Le rapport écarte par ailleurs deux fausses bonnes idées régulièrement évoquées : la portabilité et la transférabilité des crédits (qui compromettraient la gestion actif-passif et le taux fixe long), et la généralisation du crédit in fine (plus coûteux et plus risqué, marginal à 3,4 % de la production sur le premier semestre 2025).
2. Le front interne : la règle des 35 % maintenue, l’assouplissement repoussé
En parallèle, le débat franco-français sur les normes du HCSF a connu son épilogue, pour l’instant.
Rappel du cadre, contraignant depuis le 1er janvier 2022 : taux d’effort plafonné à 35 % (assurance emprunteur incluse), durée maximale de 25 ans (27 ans en VEFA ou travaux), et marge de flexibilité de 20 % de la production trimestrielle pour les dossiers dérogatoires.
La proposition de loi n° 2652, déposée le 14 avril 2026 par le député Lionel Causse (Renaissance) et cosignée par une dizaine de parlementaires, ne supprimait pas la règle des 35 % : elle ouvrait une voie de dérogation fondée sur le reste à vivre et proposait d’ouvrir la gouvernance du HCSF aux parlementaires. Son auteur estimait pouvoir débloquer « 10 à 15 % » des demandes refusées à des emprunteurs pourtant solvables.
Le texte a été examiné en première lecture le 29 avril. Il a été retiré dans la nuit du 29 au 30 avril 2026. Deux raisons à cela. D’abord, l’opposition frontale de la Banque de France et de la BCE. Ensuite, les amendements avaient éloigné le texte de sa logique initiale. Le débat s’était recentré sur la composition du HCSF.
Cet échec prolonge la position affirmée par le HCSF en mars 2026 : maintien des règles. La marge de flexibilité reste d’ailleurs sous-utilisée (17,1 % au T4 2025). Le rapport CCSF du 11 juin confirme la cohérence des autorités. Certains membres ont appelé à réévaluer les normes selon le cycle économique. La Banque de France juge qu’une telle révision irait à l’encontre de la nature structurelle de la norme.

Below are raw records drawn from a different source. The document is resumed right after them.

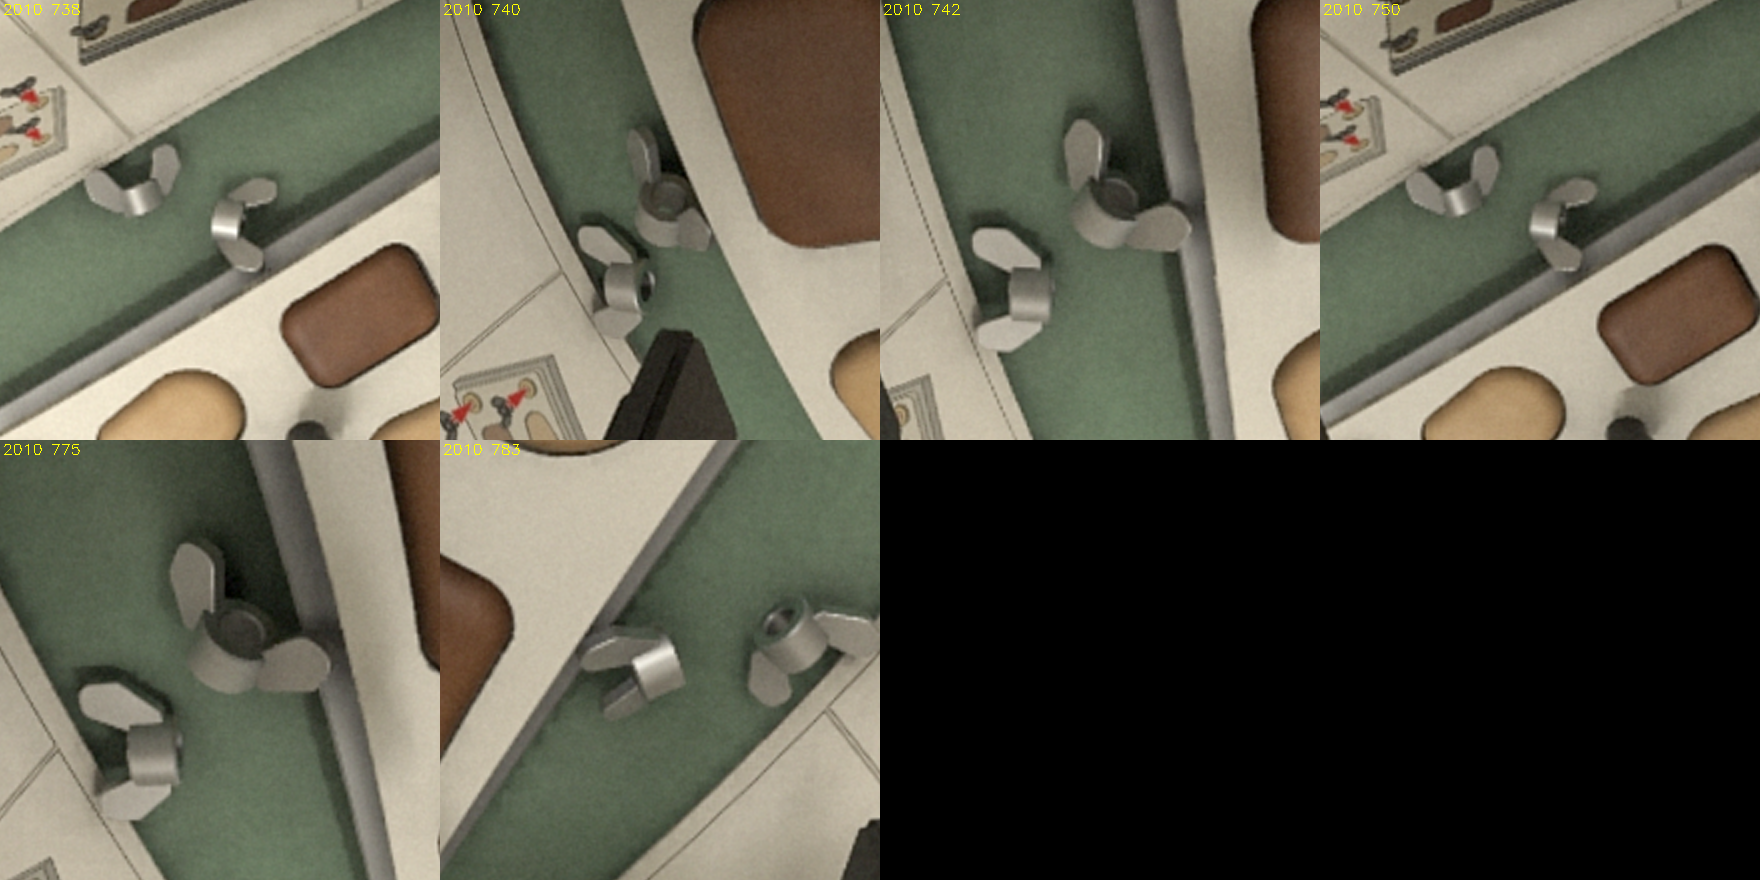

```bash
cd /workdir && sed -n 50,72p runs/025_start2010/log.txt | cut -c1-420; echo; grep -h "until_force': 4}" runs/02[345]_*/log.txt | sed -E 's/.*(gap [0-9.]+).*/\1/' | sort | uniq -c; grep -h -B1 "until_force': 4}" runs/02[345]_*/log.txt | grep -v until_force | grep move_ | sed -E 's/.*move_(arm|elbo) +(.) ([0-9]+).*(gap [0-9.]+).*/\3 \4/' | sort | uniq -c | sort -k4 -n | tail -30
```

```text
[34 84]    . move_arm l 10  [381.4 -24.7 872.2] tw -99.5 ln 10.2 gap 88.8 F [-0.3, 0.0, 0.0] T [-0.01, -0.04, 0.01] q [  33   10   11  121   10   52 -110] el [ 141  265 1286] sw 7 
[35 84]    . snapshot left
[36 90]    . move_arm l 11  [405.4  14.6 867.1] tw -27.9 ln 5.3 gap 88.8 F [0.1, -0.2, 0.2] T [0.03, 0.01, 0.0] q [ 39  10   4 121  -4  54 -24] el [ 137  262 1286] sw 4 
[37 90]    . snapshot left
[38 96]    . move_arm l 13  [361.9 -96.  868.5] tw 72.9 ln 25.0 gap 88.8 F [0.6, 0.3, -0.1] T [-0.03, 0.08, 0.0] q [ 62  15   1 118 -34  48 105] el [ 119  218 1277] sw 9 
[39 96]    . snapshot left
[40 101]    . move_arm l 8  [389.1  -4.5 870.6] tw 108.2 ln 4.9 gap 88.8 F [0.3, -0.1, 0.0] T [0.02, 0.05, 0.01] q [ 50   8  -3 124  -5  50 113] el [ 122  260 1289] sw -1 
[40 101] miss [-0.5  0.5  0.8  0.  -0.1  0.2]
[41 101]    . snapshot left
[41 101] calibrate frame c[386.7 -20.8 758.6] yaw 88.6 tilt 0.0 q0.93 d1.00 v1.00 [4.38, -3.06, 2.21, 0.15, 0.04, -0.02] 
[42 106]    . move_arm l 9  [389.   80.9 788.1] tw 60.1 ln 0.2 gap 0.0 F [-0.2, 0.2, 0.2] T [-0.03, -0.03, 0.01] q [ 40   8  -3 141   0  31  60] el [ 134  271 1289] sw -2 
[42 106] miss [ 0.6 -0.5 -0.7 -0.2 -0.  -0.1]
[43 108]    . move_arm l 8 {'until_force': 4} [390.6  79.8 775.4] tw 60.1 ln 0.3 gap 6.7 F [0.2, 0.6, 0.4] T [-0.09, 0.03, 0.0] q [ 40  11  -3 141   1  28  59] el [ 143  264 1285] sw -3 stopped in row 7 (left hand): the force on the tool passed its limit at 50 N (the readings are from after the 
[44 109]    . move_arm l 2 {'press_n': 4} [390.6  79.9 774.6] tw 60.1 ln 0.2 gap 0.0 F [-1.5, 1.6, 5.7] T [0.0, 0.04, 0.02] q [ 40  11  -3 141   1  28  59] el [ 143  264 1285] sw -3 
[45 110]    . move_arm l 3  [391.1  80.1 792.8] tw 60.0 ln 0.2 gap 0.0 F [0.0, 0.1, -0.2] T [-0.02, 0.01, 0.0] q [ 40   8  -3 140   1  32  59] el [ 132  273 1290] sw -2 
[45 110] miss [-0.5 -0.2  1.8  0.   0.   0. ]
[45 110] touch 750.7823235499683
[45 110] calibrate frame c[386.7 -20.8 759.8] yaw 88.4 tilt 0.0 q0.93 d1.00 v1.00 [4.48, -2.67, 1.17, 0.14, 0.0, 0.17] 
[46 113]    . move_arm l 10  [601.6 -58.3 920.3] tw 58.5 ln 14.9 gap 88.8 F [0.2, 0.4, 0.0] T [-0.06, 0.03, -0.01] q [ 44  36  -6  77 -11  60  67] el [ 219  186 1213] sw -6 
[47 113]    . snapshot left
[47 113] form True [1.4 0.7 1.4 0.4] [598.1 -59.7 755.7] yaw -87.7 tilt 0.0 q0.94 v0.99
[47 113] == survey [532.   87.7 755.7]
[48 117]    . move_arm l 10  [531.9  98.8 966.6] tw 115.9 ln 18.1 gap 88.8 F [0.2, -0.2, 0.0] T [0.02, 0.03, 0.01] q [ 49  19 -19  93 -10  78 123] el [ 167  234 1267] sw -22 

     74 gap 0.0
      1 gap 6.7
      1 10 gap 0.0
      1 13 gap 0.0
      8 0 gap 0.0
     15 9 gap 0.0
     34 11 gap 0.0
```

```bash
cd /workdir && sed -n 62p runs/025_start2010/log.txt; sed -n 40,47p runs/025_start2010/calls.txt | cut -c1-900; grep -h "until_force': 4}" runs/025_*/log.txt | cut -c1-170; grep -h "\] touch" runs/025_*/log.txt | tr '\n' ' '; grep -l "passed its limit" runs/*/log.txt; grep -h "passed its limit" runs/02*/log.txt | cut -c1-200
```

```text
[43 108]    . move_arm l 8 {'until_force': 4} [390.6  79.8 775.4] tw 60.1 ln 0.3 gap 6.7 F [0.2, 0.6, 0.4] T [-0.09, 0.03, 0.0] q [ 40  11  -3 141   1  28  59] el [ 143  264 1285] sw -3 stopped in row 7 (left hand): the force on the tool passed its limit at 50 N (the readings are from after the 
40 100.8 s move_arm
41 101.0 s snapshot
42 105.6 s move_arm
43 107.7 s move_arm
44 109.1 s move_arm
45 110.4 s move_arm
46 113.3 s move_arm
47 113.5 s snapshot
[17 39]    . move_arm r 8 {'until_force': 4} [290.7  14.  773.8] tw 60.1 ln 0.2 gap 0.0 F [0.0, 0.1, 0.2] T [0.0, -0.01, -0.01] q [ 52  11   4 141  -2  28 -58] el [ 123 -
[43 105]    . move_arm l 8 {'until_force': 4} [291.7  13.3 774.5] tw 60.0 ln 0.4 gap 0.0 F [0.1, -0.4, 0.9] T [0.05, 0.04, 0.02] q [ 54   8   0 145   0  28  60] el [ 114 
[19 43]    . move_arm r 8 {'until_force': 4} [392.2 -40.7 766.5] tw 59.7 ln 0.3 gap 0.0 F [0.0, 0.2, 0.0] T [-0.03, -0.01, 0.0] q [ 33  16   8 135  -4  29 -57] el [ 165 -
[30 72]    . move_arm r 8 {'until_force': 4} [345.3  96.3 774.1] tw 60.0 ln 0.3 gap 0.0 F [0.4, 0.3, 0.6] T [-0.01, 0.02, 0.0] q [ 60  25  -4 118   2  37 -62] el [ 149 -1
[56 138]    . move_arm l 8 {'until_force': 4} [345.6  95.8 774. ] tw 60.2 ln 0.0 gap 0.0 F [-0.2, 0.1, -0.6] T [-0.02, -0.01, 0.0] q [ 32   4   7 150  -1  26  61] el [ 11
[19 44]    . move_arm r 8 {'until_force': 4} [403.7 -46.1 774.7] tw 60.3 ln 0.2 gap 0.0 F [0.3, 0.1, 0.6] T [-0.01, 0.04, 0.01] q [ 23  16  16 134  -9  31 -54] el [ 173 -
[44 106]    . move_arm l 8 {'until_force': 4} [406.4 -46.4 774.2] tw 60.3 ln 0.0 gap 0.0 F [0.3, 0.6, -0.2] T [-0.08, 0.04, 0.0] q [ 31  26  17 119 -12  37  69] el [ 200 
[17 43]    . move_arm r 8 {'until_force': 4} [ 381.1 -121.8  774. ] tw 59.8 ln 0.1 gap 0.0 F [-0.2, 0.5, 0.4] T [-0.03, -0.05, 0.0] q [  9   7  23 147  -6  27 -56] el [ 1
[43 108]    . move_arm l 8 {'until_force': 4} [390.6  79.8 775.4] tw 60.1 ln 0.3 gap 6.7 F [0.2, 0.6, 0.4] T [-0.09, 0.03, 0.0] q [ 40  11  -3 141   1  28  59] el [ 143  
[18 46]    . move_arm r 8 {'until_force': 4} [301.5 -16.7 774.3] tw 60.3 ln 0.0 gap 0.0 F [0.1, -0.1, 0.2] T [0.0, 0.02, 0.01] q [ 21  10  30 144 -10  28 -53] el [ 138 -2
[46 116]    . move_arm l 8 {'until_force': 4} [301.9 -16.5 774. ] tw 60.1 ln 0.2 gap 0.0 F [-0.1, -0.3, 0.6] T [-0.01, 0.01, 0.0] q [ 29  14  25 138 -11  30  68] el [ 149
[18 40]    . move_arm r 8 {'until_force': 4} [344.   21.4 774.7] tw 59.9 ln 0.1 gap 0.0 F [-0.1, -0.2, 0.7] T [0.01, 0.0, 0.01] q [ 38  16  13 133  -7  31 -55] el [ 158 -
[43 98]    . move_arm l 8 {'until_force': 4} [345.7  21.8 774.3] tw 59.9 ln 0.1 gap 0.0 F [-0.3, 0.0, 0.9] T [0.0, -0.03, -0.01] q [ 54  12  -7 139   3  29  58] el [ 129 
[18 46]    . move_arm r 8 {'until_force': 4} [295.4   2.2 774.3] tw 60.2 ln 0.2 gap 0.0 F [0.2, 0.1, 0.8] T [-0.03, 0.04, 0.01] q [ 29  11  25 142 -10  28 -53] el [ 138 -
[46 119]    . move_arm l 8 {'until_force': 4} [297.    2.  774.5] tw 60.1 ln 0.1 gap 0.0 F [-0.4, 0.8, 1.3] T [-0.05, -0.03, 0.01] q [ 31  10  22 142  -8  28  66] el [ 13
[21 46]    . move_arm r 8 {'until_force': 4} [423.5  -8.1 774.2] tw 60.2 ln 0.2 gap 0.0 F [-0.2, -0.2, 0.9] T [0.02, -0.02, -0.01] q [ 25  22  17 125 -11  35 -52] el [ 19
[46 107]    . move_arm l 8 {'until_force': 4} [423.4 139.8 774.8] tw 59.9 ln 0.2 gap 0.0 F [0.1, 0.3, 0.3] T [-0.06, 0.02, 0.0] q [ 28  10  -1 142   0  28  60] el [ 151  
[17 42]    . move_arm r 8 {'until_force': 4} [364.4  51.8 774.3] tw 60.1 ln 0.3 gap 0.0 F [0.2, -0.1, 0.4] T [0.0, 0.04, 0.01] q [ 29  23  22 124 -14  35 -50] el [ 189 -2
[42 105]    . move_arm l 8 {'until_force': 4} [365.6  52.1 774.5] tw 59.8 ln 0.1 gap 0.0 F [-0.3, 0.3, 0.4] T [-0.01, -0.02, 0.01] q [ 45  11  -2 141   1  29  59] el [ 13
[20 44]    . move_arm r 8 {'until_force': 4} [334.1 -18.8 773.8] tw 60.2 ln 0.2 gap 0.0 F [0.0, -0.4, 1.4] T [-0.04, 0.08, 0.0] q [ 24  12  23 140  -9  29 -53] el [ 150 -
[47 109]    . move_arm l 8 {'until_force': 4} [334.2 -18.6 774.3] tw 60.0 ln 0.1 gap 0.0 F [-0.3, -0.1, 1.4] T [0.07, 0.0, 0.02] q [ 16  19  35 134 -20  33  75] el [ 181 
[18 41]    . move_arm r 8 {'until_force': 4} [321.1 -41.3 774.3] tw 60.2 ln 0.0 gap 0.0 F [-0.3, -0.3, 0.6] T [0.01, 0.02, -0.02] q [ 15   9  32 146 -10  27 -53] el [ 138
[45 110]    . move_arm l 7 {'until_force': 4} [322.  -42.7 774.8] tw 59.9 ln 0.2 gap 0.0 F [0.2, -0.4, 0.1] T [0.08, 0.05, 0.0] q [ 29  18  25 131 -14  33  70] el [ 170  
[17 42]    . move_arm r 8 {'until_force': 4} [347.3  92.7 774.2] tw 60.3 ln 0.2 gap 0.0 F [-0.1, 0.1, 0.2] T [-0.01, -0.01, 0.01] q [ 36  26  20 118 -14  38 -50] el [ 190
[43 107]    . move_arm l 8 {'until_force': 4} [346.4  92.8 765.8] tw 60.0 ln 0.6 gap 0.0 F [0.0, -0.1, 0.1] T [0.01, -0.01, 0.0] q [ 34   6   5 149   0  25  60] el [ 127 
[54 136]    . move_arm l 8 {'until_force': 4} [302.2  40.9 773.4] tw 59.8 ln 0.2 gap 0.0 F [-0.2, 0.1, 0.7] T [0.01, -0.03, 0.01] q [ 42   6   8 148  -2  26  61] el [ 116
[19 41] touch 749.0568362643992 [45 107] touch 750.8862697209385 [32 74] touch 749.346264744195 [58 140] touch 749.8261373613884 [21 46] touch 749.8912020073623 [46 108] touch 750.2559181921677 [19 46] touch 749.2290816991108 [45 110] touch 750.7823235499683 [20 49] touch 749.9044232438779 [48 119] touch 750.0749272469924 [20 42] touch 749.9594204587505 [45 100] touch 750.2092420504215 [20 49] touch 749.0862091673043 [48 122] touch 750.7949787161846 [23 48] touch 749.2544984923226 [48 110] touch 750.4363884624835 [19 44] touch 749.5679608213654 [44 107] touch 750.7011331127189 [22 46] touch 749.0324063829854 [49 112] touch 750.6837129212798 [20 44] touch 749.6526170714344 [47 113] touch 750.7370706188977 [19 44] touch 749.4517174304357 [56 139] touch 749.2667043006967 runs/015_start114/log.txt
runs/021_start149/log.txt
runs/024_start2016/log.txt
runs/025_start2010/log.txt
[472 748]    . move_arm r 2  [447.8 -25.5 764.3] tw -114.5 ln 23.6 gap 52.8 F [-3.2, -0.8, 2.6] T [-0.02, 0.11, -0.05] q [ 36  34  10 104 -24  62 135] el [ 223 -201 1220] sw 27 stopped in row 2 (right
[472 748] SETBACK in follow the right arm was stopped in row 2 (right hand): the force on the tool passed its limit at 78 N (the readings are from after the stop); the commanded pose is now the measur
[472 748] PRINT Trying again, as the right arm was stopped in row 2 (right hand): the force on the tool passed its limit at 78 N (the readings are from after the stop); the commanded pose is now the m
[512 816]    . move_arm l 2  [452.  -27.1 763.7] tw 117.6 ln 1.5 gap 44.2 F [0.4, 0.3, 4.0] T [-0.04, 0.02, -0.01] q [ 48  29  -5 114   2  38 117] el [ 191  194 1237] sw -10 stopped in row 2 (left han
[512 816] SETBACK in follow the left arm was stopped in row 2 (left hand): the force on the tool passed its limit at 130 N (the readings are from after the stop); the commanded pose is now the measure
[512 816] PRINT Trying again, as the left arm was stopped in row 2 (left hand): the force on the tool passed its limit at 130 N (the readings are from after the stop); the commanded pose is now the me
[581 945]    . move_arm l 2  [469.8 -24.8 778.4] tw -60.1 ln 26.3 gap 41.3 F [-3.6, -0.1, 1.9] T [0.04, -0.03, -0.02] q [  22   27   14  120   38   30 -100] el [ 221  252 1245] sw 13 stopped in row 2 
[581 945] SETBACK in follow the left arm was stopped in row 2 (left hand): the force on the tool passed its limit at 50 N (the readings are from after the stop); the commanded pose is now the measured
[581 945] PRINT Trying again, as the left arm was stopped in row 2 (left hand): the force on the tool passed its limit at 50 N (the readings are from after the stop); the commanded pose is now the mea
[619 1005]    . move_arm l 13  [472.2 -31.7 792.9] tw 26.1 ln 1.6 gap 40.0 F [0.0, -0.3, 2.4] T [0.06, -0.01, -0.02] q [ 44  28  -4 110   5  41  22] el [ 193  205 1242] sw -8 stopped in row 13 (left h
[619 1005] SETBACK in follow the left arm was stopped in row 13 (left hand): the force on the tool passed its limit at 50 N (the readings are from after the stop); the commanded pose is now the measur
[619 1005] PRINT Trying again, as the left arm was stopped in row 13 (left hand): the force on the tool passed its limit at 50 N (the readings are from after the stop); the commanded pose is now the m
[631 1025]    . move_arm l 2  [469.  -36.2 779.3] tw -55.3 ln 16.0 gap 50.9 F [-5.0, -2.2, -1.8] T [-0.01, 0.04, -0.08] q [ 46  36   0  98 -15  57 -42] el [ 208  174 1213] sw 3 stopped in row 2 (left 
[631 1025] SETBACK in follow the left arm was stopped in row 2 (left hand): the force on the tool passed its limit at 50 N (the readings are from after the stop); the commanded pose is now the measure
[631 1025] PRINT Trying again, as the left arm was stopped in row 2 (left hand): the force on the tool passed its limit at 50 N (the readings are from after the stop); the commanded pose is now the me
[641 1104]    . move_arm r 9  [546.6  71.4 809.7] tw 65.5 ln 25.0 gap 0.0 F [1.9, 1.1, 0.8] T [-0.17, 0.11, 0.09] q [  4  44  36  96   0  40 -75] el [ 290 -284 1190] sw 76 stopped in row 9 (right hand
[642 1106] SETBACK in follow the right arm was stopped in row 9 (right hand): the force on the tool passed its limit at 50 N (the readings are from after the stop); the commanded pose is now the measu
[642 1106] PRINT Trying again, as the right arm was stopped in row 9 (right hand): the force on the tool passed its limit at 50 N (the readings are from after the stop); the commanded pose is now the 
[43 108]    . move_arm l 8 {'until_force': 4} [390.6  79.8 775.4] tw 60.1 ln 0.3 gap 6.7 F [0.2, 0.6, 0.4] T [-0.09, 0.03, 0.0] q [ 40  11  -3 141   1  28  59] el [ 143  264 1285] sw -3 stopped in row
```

En clair : au-delà de la marge de dérogation existante, aucun assouplissement réglementaire n’est à attendre à court terme.
Ce que cela change pour vous
Pour nos clients, deux enseignements concrets :
À court terme, la règle du jeu ne bouge pas. Plusieurs profils ne bénéficieront pas d’un allègement légal. C’est le cas des profils à fort patrimoine dont le taux d’effort dépasse légèrement 35 %. Ceux à reste à vivre confortable sont également concernés. Les dirigeants à revenus mixtes (salaire, dividendes, foncier) aussi. Les seniors pénalisés par le coût de l’assurance et le taux d’usure également.
La solution se trouve donc dans le montage de l’opération. Deux voies sont possibles. La première : optimiser le dossier dans le cadre HCSF via la marge de flexibilité des banques. La seconde : structurer l’opération via une ou plusieurs personnes morales. Leurs financements relèvent alors d’une analyse corporate, échappant à la règle des 35 %.
À moyen terme, CRR3 est le vrai sujet stratégique. Un renchérissement du coût du crédit à l’horizon 2032 n’est pas de la prospective lointaine pour qui structure aujourd’hui des opérations à 5, 7 ou 10 ans. C’est un paramètre à intégrer dès maintenant dans les arbitrages de financement long.